Simply speaking: No. Infinite matrices are a word only. In practice they "represent" a class of bounded linear maps between two spaces with a basis fixed in both spaces.
In order to make these kind of maps a useful "algebra" over the Complexes, that is a vector space with concatenation of maps @ as multiplication, the two spaces have to be identical, such that the matrices are transfinite limits of square matrices. But these limits represent a set of measure zero only inside the so called algebra B(V), the set of all bounded (B) automorphisms $V \to V$.
Of course, what one has in mind naively, is the very nice set B(H) where H is the standard Hilbert space $l_2$, the vector space of all complex infinite vectors with finite 2-norm. But even here $B(l_2)$ is much to complex as to allow for the set of simple matrix calculation rules.
Really interesting things happen for matrix operators not in B(H).
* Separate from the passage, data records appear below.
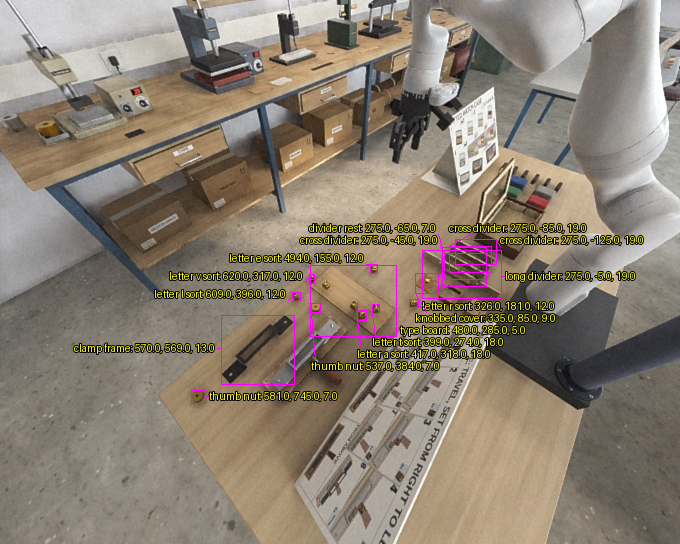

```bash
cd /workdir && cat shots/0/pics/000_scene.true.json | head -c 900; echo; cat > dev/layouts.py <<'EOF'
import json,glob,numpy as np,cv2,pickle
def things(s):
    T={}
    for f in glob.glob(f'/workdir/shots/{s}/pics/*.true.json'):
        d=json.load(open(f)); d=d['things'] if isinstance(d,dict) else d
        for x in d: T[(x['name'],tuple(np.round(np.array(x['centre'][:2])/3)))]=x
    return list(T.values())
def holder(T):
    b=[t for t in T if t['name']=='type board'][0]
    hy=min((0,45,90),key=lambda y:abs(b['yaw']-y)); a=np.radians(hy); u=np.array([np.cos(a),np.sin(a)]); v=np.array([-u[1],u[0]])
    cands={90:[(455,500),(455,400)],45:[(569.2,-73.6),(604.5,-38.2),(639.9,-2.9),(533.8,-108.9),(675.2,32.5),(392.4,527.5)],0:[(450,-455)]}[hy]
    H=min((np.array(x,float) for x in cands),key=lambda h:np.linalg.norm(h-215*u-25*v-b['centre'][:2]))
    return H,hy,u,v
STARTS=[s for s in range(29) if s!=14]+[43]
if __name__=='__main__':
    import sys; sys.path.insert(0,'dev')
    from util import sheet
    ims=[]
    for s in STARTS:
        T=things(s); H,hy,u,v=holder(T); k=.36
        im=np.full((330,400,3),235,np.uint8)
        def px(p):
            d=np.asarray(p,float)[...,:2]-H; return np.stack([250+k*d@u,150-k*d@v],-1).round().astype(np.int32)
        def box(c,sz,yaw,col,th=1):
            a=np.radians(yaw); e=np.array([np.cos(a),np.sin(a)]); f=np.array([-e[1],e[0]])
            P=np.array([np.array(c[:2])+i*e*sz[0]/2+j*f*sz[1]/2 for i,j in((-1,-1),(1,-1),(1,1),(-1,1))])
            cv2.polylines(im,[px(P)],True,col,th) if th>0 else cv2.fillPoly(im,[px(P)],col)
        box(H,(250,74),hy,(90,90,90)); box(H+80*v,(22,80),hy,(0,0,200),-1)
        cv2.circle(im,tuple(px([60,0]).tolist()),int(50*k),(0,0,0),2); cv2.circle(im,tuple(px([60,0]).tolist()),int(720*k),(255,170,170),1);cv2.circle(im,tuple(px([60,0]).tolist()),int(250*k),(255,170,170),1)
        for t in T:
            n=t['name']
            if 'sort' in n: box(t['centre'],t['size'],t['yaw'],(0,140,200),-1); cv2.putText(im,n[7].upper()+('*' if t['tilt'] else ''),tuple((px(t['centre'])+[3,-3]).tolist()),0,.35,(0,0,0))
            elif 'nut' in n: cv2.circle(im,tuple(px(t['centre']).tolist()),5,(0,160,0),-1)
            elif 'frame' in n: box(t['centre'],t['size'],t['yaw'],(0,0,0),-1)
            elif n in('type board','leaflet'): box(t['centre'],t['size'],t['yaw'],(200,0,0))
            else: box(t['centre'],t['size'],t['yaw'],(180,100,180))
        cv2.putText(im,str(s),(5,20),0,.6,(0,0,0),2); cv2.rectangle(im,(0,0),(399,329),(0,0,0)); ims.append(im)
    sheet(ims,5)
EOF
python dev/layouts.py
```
Standard examples are the matrix operators of multiplying by index
$I: f_i \to x f(x)$
and the difference operator
$D: f_i \to f_i-f_{i-1}$
They are unbounded operators and therefore have a domain of definition given by the condition, that I f and D f are square integrable.
In Fourier analysis of unbounded operators on the standard Hilbert space of square integrable functions in an interval {a,b}, I and D represent $d: f(k) \to k f(k)$ and $x: f(k)\to f'(k)$ as the Fourier images of $x: f(x)\to x f(x)$ and $d: f(x)\to f'(x)$. This fact means, that most formal algebraic compositions of operators do not make any sense.
Thats the boon and bane of naive reckoning of modern mathematical physics. Sometimes it is working (Heisenberg-Schrödinger-von Neumann) and sometimes it produces an infinite staircase of non-converging error corrections (Feynman-Stückelberg-Wightman)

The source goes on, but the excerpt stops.